O tronco cerebral, que faz parte do encéfalo, responsável por todas as estruturas nervosas do corpo humano e de suas funções vitais, como o batimento cardíaco, respiração, sentimento, pressão arterial, pode ser considerado o administrador do grande latifúndio chamado corpo humano. Tanto é que, feito o diagnóstico de morte encefálica, apesar do paciente continuar com os órgãos viáveis, é considerado legalmente morto, oportunidade em que é possível a retirada de órgãos para transplante, se autorizado pelos familiares.
A definição na legislação brasileira vem consubstanciada no artigo 3º da Lei nº 9.434/97, in verbis: “A retirada post mortem de tecidos, órgãos ou partes do corpo humano destinados a transplante ou tratamento deverá ser precedida de diagnóstico de morte encefálica, constatada e registrada por dois médicos não participantes das equipes de remoção e transplante, mediante a utilização de critérios clínicos e tecnológicos definidos por resolução do Conselho Federal de Medicina”.
Tal definição orientou o Supremo Tribunal Federal, na Ação de Descumprimento de Preceito Fundamental (ADPF 54), quando decidiu, por maioria de votos, pela autorização de aborto de feto anencefálico, aquele desprovido de encéfalo e calota craniana. É interessante destacar, nesta oportunidade, que foi afastada a pretensão de doação de órgãos de fetos anencéfalos, isto porque seria um contrassenso obrigar a mulher a manter a gravidez para viabilizar a doação de órgãos.
Tamanha a importância de definição do momento da morte que, se após a decretação médica da falência encefálica, alguém praticar algum ato contra o paciente com a intenção de matá-lo, esbarrará no crime impossível e responderá, se for o caso, pelo crime de vilipêndio a cadáver.
Assim, a tão próxima e desconhecida morte ocorre pelos seus inenarráveis desígnios ou até mesmo, em algumas circunstâncias especiais, é reconhecida pela lei do homem. Em qualquer caso, é de se considerar que ela faz parte da própria vida. É o seu protocolo final.

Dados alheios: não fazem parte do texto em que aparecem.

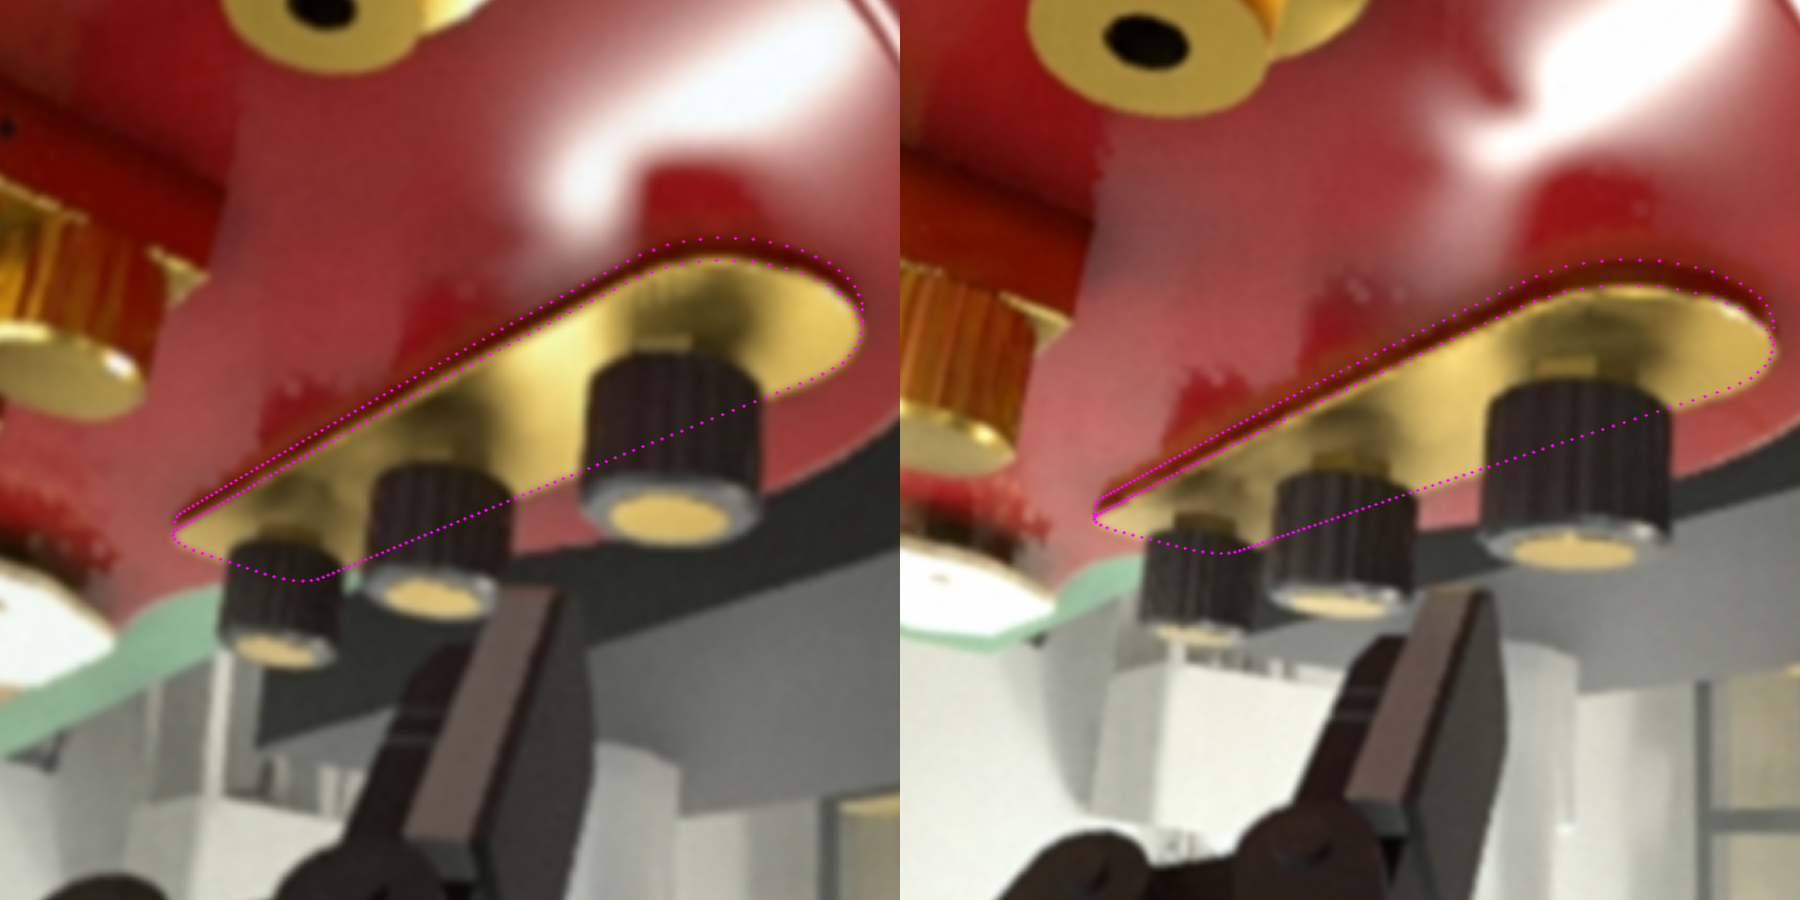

Cabe aqui a pureza e a intensidade da prece que o inconfundível poeta popular Patativa do Assaré dirigiu à morte: “Morte, você é valente/ o seu poder é profundo/ quando cheguei neste mundo/ você já matava gente. / Eu guardei na minha mente/ este seu grande rigor/ porém lhe peço um favor/ para ir ao campo santo/ não me faça sofrer tanto/ morte, me mate sem dor”.
Mário Quintana, por sua vez, conhecido como o poeta das coisas simples e encantado pela vida, com a intenção de afugentar a morte e eliminar o pensamento a respeito do cadáver, mandou escrever na lápide de seu túmulo: “Eu não estou aqui”.
Eudes Quintino de Oliveira Júnior, promotor de justiça aposentado/SP, mestre em direito público, pós-doutorado em ciências da saúde, advogado.